CBOE enters the prediction market arena with a new platform, joining a sector that recorded $23.8 billion in trading volume in April.
CBOE Global Markets launched CBOE Predicts, a prediction market platform, becoming the first major US exchange to enter a sector that recorded $23.8 billion in trading volume in April, according to Pew Research. The platform will list a new series of event contracts covering economic data releases, monetary policy decisions and other outcomes.
"Prediction markets represent a natural extension of our core competency in event-based trading," a CBOE spokesperson said. "CBOE Predicts will offer investors a regulated venue to trade on the outcome of economic, political and cultural events."
The move follows Meta's reported development of a prediction market app called Arena and the entry of sports betting giants DraftKings and FanDuel into the space over the past year. Kalshi, the leading US prediction market platform, processed about $18.5 billion in sports-related volume alone in the past month, according to data from research firm TickerTracker. Polymarket's US-facing site, launched in May, saw sports markets account for about 99 percent of its $2.1 billion in monthly volume.
CBOE's entry signals a shift in prediction markets from crypto-native platforms like Polymarket and Kalshi toward regulated exchange infrastructure. The sector's explosive growth has drawn scrutiny from addiction experts and state regulators who argue the platforms facilitate gambling among users as young as 18, while the platforms maintain their event contracts are structurally no different from trading futures.
From Academic Experiment to Multibillion-Dollar Industry
The modern prediction market traces its roots to 1988, when three University of Iowa economists launched the Iowa Political Stock Market with 200 traders and wagers capped at $500. That experiment accurately forecast George H.W. Bush's 53.2 percent share of the popular vote. Nineteen economists later laid out their vision in a 2008 paper in Science titled "The Promise of Prediction Markets," arguing that such markets "should be freed of unnecessary government restrictions."
The reality has diverged sharply from that vision. The economists assumed markets would "presumably not include contracts on the outcomes of sports events" and proposed capping individual wagers at about $2,000 per year. Today, sports betting dominates the sector. Justin Wolfers, a University of Michigan professor and co-author of the 2008 paper, told CNN: "This is not the future any of us were hoping for."
Regulatory Crossroads
CBOE's entry as a regulated exchange could reshape the regulatory debate. Unlike Polymarket and Kalshi, which operate under CFTC oversight for some products while facing questions about whether their offerings constitute gambling, CBOE brings decades of regulatory compliance infrastructure. The exchange already operates the world's largest options market and the VIX volatility index.

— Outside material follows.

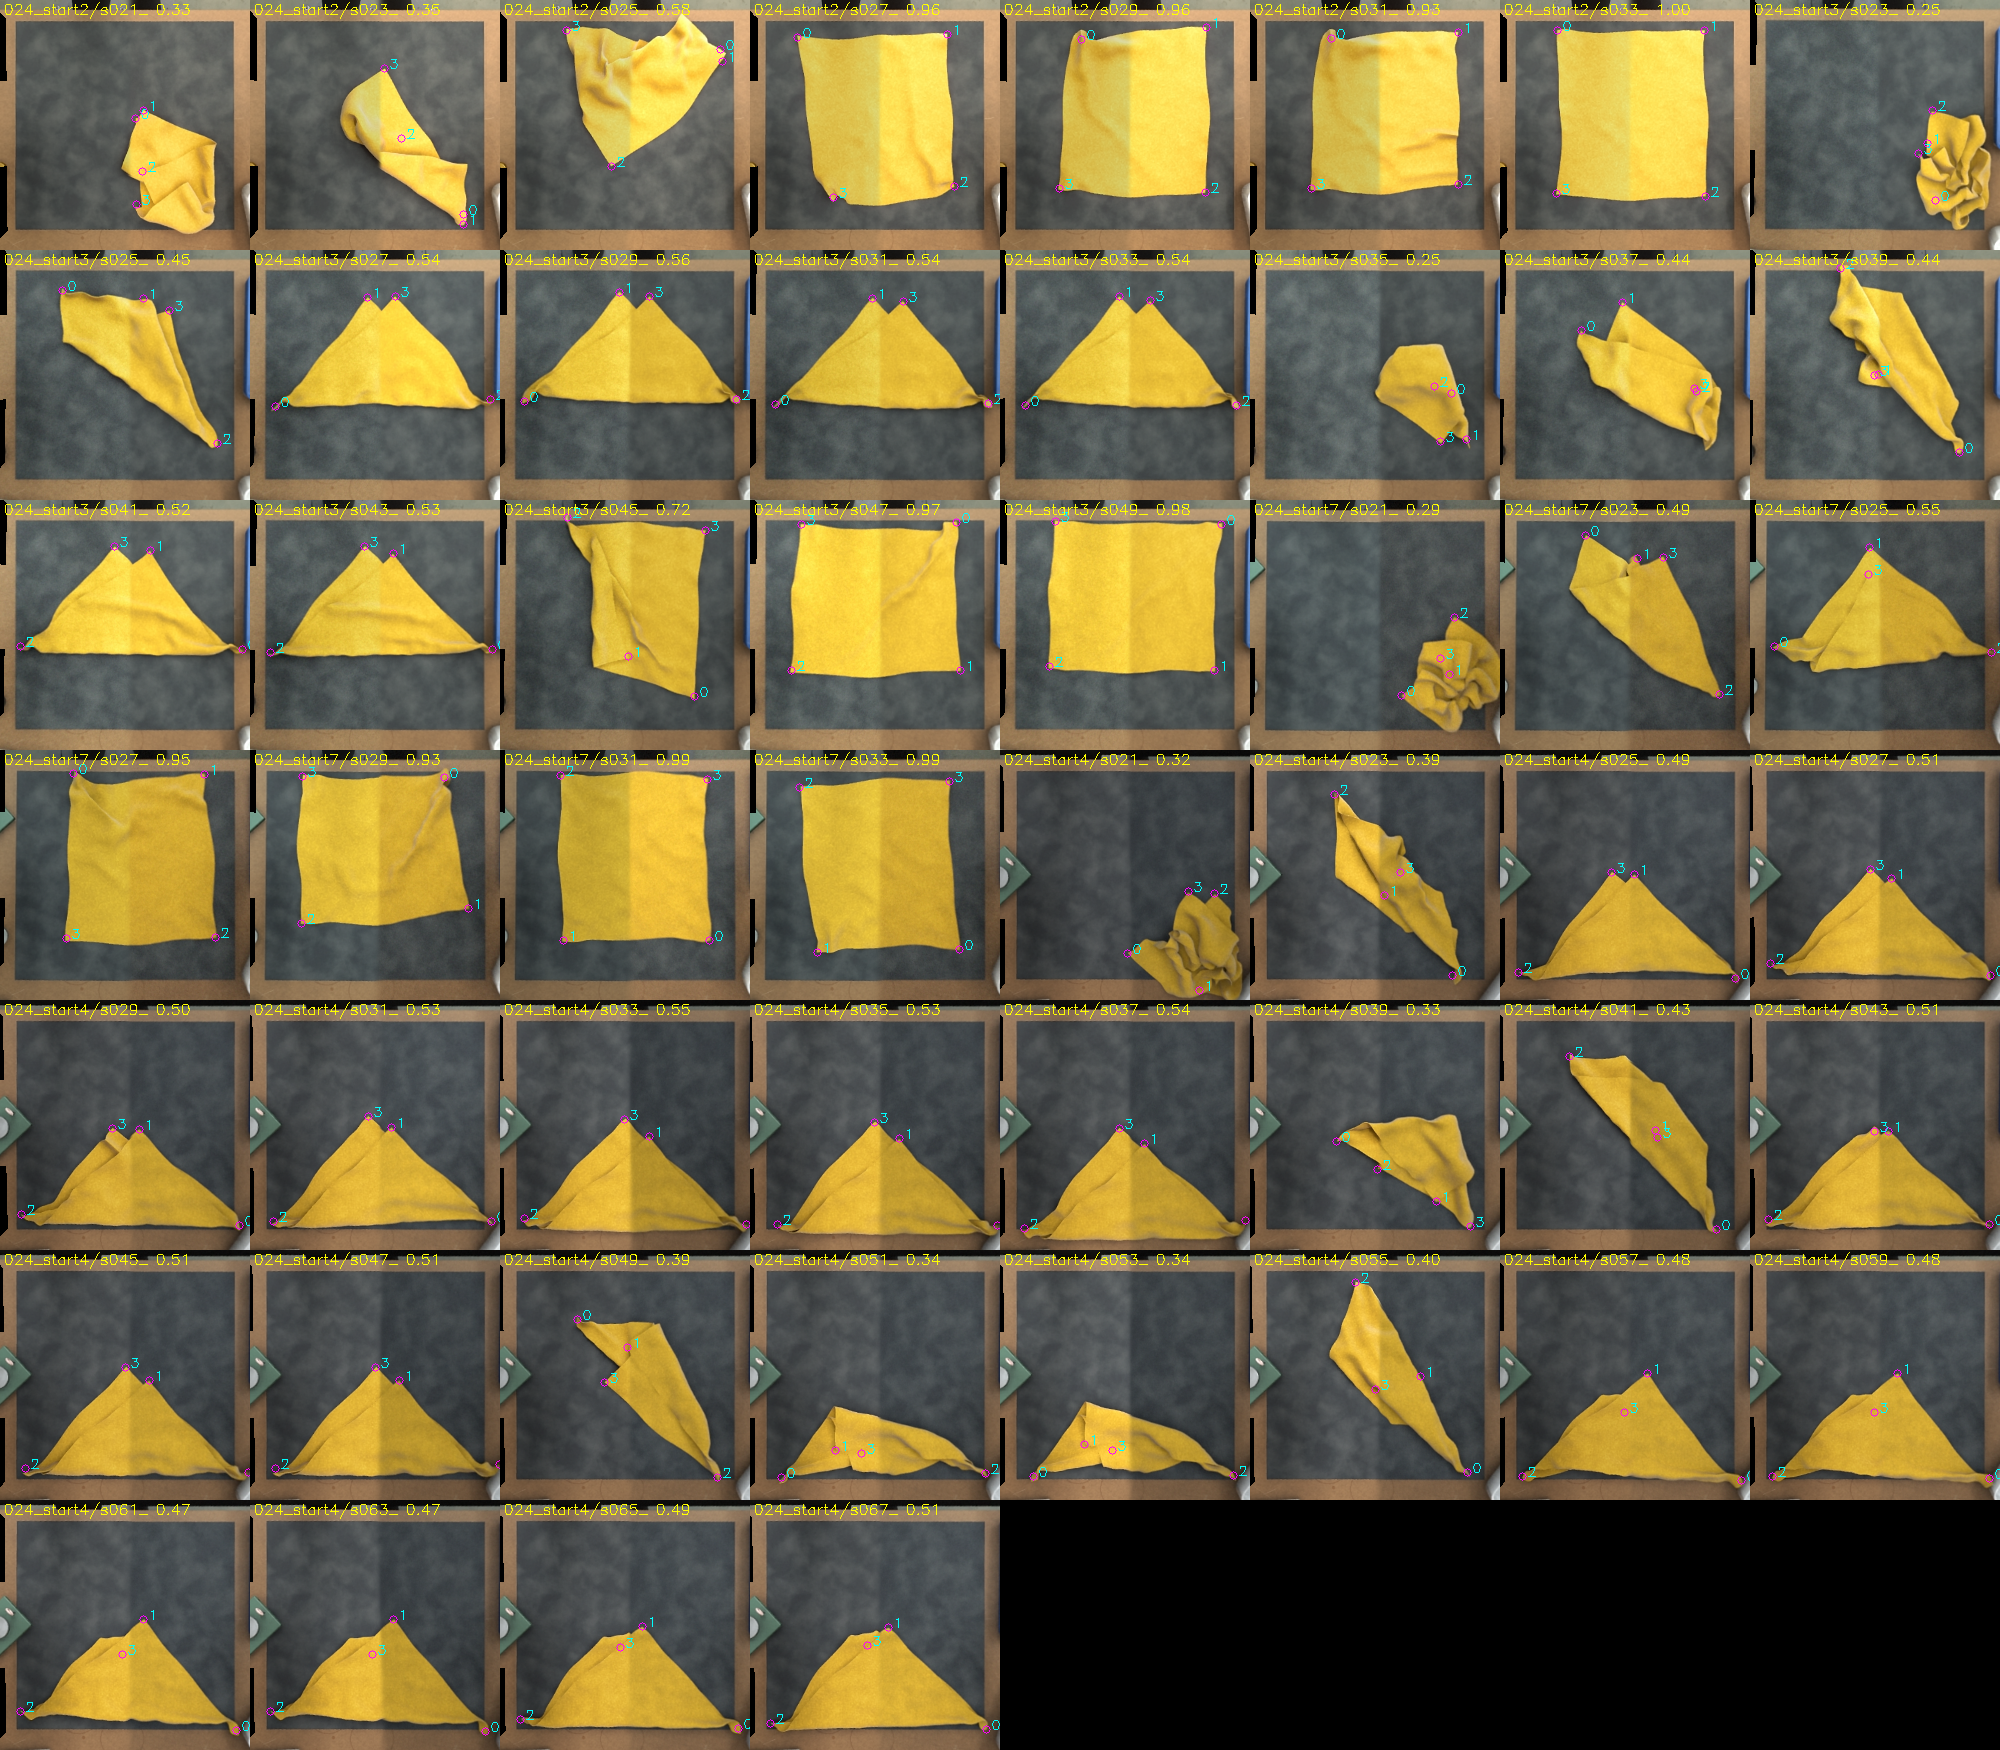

A New York Federal Reserve study in March found that credit delinquencies, especially among people under 40, have surged in the more than 30 states that legalized sports gambling since 2018, when the Supreme Court overturned a federal ban. Danny Funt, author of "Everybody Loses," which chronicles the sports betting boom, said: "The evidence is becoming undeniable that there's rising rates of addiction, especially among young men."
CBOE did not disclose the specific contract types or launch date for its first CBOE Predicts products. The exchange said it will provide further details in the coming weeks.
This article is for informational purposes only and does not constitute investment advice.